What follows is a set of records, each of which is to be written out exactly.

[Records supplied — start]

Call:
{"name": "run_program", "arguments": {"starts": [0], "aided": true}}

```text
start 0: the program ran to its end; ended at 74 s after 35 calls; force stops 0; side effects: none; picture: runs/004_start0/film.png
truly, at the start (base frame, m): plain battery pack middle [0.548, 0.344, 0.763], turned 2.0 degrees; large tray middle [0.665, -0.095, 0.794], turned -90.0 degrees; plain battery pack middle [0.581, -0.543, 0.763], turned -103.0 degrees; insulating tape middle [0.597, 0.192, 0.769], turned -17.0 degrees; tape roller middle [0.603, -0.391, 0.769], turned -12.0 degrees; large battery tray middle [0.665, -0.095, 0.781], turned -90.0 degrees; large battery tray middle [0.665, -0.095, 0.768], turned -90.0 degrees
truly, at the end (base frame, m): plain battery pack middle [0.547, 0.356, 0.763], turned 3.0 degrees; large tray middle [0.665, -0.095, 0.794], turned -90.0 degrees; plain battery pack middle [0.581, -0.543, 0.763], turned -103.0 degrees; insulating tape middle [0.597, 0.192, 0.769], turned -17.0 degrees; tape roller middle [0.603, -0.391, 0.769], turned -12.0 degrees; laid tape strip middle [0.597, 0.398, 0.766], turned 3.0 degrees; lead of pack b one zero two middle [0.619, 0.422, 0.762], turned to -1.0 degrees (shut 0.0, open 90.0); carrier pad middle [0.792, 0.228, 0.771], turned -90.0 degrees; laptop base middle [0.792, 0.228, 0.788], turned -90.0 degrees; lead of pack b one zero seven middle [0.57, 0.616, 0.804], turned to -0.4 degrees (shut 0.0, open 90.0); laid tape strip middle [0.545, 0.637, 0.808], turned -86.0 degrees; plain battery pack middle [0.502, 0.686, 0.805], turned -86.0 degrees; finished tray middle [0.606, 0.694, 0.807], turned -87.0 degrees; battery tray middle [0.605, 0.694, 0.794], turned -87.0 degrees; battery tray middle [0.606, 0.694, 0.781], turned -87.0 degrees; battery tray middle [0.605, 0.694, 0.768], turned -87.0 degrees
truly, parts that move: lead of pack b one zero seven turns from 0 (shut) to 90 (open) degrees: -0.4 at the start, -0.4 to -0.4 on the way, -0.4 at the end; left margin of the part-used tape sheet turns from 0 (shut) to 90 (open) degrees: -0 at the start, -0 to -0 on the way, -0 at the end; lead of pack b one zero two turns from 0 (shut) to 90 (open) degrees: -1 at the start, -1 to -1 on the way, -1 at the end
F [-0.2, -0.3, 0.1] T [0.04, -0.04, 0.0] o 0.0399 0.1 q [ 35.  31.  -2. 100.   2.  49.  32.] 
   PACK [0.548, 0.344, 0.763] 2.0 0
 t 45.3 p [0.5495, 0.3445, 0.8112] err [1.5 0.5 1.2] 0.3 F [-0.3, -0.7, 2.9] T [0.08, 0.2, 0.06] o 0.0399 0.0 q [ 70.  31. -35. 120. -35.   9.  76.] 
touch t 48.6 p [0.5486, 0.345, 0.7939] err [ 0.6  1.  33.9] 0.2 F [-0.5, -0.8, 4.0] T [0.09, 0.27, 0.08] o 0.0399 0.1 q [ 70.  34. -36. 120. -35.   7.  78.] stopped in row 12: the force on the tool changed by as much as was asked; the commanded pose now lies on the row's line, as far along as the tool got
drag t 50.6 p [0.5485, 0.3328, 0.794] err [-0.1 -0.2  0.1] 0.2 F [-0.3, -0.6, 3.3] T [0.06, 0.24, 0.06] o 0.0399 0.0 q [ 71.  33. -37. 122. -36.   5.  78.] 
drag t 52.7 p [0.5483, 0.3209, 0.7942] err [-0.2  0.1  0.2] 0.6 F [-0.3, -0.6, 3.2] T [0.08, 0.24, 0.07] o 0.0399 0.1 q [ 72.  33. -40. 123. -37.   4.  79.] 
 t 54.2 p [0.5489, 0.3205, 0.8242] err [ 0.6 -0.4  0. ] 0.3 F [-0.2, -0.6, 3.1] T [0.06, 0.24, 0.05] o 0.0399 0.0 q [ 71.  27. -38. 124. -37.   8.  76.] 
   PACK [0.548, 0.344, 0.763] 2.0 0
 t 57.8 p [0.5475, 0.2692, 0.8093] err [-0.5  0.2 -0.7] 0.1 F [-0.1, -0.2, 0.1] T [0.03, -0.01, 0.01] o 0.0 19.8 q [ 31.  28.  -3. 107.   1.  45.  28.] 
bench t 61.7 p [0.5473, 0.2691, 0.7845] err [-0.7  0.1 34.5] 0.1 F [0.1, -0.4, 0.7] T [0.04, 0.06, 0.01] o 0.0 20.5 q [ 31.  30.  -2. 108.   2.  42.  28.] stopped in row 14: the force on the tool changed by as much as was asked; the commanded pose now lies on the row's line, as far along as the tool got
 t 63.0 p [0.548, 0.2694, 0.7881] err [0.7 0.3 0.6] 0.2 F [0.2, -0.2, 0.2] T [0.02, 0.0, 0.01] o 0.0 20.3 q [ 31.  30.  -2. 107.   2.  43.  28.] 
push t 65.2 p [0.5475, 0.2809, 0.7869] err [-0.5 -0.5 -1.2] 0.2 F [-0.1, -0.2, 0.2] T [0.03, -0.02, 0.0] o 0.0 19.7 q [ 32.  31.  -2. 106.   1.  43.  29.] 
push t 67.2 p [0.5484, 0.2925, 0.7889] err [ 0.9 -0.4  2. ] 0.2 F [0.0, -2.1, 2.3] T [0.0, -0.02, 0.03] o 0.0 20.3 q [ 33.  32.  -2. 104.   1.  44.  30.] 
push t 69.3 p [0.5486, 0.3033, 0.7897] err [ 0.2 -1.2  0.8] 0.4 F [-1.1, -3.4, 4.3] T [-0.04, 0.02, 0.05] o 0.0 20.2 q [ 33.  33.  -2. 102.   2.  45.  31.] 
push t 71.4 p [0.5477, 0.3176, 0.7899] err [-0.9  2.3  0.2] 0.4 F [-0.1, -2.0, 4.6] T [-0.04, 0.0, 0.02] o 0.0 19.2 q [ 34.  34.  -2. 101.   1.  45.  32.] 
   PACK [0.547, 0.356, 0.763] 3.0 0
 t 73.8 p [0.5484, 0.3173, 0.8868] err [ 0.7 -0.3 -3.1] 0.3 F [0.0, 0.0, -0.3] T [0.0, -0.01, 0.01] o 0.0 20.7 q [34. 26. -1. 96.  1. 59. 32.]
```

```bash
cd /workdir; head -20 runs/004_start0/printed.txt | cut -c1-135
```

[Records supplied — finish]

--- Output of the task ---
Call:
{"name": "run_program", "arguments": {"starts": [0], "aided": true}}

```text
start 0: the program ran to its end; ended at 74 s after 35 calls; force stops 0; side effects: none; picture: runs/004_start0/film.png
truly, at the start (base frame, m): plain battery pack middle [0.548, 0.344, 0.763], turned 2.0 degrees; large tray middle [0.665, -0.095, 0.794], turned -90.0 degrees; plain battery pack middle [0.581, -0.543, 0.763], turned -103.0 degrees; insulating tape middle [0.597, 0.192, 0.769], turned -17.0 degrees; tape roller middle [0.603, -0.391, 0.769], turned -12.0 degrees; large battery tray middle [0.665, -0.095, 0.781], turned -90.0 degrees; large battery tray middle [0.665, -0.095, 0.768], turned -90.0 degrees
truly, at the end (base frame, m): plain battery pack middle [0.547, 0.356, 0.763], turned 3.0 degrees; large tray middle [0.665, -0.095, 0.794], turned -90.0 degrees; plain battery pack middle [0.581, -0.543, 0.763], turned -103.0 degrees; insulating tape middle [0.597, 0.192, 0.769], turned -17.0 degrees; tape roller middle [0.603, -0.391, 0.769], turned -12.0 degrees; laid tape strip middle [0.597, 0.398, 0.766], turned 3.0 degrees; lead of pack b one zero two middle [0.619, 0.422, 0.762], turned to -1.0 degrees (shut 0.0, open 90.0); carrier pad middle [0.792, 0.228, 0.771], turned -90.0 degrees; laptop base middle [0.792, 0.228, 0.788], turned -90.0 degrees; lead of pack b one zero seven middle [0.57, 0.616, 0.804], turned to -0.4 degrees (shut 0.0, open 90.0); laid tape strip middle [0.545, 0.637, 0.808], turned -86.0 degrees; plain battery pack middle [0.502, 0.686, 0.805], turned -86.0 degrees; finished tray middle [0.606, 0.694, 0.807], turned -87.0 degrees; battery tray middle [0.605, 0.694, 0.794], turned -87.0 degrees; battery tray middle [0.606, 0.694, 0.781], turned -87.0 degrees; battery tray middle [0.605, 0.694, 0.768], turned -87.0 degrees
truly, parts that move: lead of pack b one zero seven turns from 0 (shut) to 90 (open) degrees: -0.4 at the start, -0.4 to -0.4 on the way, -0.4 at the end; left margin of the part-used tape sheet turns from 0 (shut) to 90 (open) degrees: -0 at the start, -0 to -0 on the way, -0 at the end; lead of pack b one zero two turns from 0 (shut) to 90 (open) degrees: -1 at the start, -1 to -1 on the way, -1 at the end
F [-0.2, -0.3, 0.1] T [0.04, -0.04, 0.0] o 0.0399 0.1 q [ 35.  31.  -2. 100.   2.  49.  32.] 
   PACK [0.548, 0.344, 0.763] 2.0 0
 t 45.3 p [0.5495, 0.3445, 0.8112] err [1.5 0.5 1.2] 0.3 F [-0.3, -0.7, 2.9] T [0.08, 0.2, 0.06] o 0.0399 0.0 q [ 70.  31. -35. 120. -35.   9.  76.] 
touch t 48.6 p [0.5486, 0.345, 0.7939] err [ 0.6  1.  33.9] 0.2 F [-0.5, -0.8, 4.0] T [0.09, 0.27, 0.08] o 0.0399 0.1 q [ 70.  34. -36. 120. -35.   7.  78.] stopped in row 12: the force on the tool changed by as much as was asked; the commanded pose now lies on the row's line, as far along as the tool got
drag t 50.6 p [0.5485, 0.3328, 0.794] err [-0.1 -0.2  0.1] 0.2 F [-0.3, -0.6, 3.3] T [0.06, 0.24, 0.06] o 0.0399 0.0 q [ 71.  33. -37. 122. -36.   5.  78.] 
drag t 52.7 p [0.5483, 0.3209, 0.7942] err [-0.2  0.1  0.2] 0.6 F [-0.3, -0.6, 3.2] T [0.08, 0.24, 0.07] o 0.0399 0.1 q [ 72.  33. -40. 123. -37.   4.  79.] 
 t 54.2 p [0.5489, 0.3205, 0.8242] err [ 0.6 -0.4  0. ] 0.3 F [-0.2, -0.6, 3.1] T [0.06, 0.24, 0.05] o 0.0399 0.0 q [ 71.  27. -38. 124. -37.   8.  76.] 
   PACK [0.548, 0.344, 0.763] 2.0 0
 t 57.8 p [0.5475, 0.2692, 0.8093] err [-0.5  0.2 -0.7] 0.1 F [-0.1, -0.2, 0.1] T [0.03, -0.01, 0.01] o 0.0 19.8 q [ 31.  28.  -3. 107.   1.  45.  28.] 
bench t 61.7 p [0.5473, 0.2691, 0.7845] err [-0.7  0.1 34.5] 0.1 F [0.1, -0.4, 0.7] T [0.04, 0.06, 0.01] o 0.0 20.5 q [ 31.  30.  -2. 108.   2.  42.  28.] stopped in row 14: the force on the tool changed by as much as was asked; the commanded pose now lies on the row's line, as far along as the tool got
 t 63.0 p [0.548, 0.2694, 0.7881] err [0.7 0.3 0.6] 0.2 F [0.2, -0.2, 0.2] T [0.02, 0.0, 0.01] o 0.0 20.3 q [ 31.  30.  -2. 107.   2.  43.  28.] 
push t 65.2 p [0.5475, 0.2809, 0.7869] err [-0.5 -0.5 -1.2] 0.2 F [-0.1, -0.2, 0.2] T [0.03, -0.02, 0.0] o 0.0 19.7 q [ 32.  31.  -2. 106.   1.  43.  29.] 
push t 67.2 p [0.5484, 0.2925, 0.7889] err [ 0.9 -0.4  2. ] 0.2 F [0.0, -2.1, 2.3] T [0.0, -0.02, 0.03] o 0.0 20.3 q [ 33.  32.  -2. 104.   1.  44.  30.] 
push t 69.3 p [0.5486, 0.3033, 0.7897] err [ 0.2 -1.2  0.8] 0.4 F [-1.1, -3.4, 4.3] T [-0.04, 0.02, 0.05] o 0.0 20.2 q [ 33.  33.  -2. 102.   2.  45.  31.] 
push t 71.4 p [0.5477, 0.3176, 0.7899] err [-0.9  2.3  0.2] 0.4 F [-0.1, -2.0, 4.6] T [-0.04, 0.0, 0.02] o 0.0 19.2 q [ 34.  34.  -2. 101.   1.  45.  32.] 
   PACK [0.547, 0.356, 0.763] 3.0 0
 t 73.8 p [0.5484, 0.3173, 0.8868] err [ 0.7 -0.3 -3.1] 0.3 F [0.0, 0.0, -0.3] T [0.0, -0.01, 0.01] o 0.0 20.7 q [34. 26. -1. 96.  1. 59. 32.]
```

```bash
cd /workdir; head -20 runs/004_start0/printed.txt | cut -c1-135
```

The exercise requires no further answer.